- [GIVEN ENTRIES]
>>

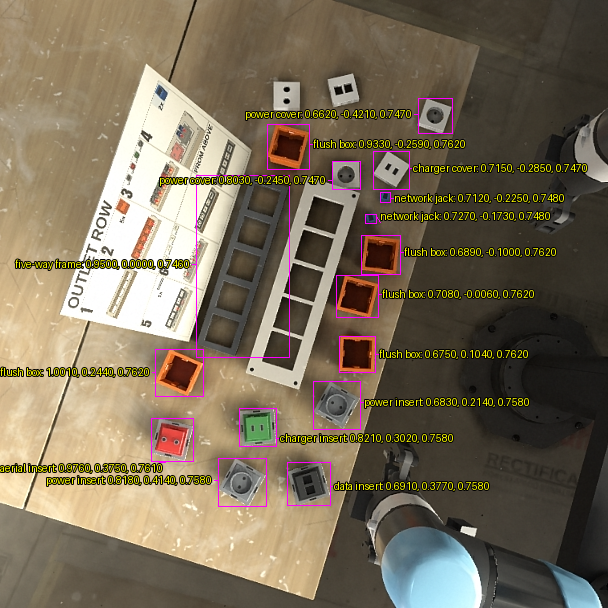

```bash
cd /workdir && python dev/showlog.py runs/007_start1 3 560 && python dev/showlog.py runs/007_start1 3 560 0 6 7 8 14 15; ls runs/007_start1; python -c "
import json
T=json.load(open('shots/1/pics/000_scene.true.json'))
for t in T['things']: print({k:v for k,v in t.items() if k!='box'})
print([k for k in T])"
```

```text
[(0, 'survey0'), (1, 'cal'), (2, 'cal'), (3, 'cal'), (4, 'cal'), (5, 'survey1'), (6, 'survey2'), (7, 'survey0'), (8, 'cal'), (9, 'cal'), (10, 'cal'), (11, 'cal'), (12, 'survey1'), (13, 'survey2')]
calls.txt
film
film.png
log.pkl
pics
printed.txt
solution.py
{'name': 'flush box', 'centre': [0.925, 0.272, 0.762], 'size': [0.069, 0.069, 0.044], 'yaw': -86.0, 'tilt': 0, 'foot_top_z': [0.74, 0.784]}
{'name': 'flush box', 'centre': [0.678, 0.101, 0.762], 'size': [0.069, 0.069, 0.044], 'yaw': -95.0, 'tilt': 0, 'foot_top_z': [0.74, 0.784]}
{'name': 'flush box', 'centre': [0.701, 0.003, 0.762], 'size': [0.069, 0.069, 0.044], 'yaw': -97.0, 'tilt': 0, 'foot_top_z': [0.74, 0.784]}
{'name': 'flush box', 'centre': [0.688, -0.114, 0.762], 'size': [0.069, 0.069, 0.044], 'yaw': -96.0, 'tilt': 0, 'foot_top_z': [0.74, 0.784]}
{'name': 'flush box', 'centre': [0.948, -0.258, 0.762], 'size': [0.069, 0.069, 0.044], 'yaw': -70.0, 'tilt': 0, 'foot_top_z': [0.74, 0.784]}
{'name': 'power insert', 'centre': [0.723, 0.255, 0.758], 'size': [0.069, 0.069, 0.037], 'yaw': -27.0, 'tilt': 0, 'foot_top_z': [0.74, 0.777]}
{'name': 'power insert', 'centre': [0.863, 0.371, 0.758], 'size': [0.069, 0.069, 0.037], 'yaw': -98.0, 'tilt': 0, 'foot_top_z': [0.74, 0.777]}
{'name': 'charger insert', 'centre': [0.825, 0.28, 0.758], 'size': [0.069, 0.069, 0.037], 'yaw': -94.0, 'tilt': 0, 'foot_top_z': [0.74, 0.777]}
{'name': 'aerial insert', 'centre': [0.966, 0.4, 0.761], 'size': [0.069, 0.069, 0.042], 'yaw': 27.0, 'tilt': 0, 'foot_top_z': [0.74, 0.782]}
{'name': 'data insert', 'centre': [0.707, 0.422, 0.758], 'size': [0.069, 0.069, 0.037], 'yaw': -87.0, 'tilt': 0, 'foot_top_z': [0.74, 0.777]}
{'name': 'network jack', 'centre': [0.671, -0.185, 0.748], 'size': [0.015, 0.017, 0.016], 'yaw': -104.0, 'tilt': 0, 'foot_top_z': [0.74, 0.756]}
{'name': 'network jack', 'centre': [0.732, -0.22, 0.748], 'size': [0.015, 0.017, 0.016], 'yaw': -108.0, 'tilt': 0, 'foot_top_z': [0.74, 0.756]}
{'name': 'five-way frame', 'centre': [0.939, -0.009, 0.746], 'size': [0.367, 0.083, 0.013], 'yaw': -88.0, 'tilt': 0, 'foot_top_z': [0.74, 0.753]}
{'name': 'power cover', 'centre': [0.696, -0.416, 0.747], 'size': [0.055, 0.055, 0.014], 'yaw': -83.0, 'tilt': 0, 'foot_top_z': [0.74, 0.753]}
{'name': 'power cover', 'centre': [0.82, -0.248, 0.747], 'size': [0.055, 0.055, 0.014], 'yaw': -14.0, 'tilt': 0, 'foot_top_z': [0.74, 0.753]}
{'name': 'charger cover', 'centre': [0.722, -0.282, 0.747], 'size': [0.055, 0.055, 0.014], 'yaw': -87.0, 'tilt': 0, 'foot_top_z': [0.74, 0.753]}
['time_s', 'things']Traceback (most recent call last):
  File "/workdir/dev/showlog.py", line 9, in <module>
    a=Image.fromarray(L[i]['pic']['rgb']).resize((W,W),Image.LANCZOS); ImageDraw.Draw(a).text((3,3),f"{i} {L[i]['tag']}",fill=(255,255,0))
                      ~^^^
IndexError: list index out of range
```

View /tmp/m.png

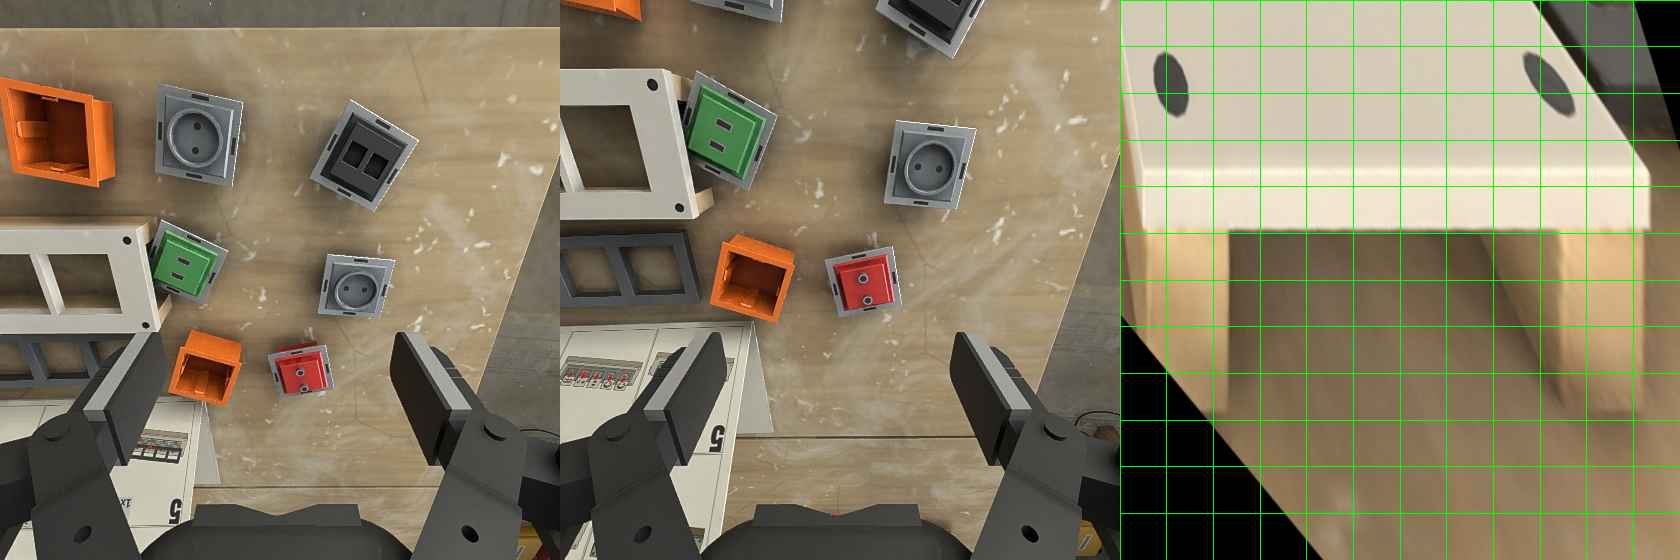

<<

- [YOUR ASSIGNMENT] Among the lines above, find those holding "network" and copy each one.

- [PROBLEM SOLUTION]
{'name': 'network jack', 'centre': [0.671, -0.185, 0.748], 'size': [0.015, 0.017, 0.016], 'yaw': -104.0, 'tilt': 0, 'foot_top_z': [0.74, 0.756]}
{'name': 'network jack', 'centre': [0.732, -0.22, 0.748], 'size': [0.015, 0.017, 0.016], 'yaw': -108.0, 'tilt': 0, 'foot_top_z': [0.74, 0.756]}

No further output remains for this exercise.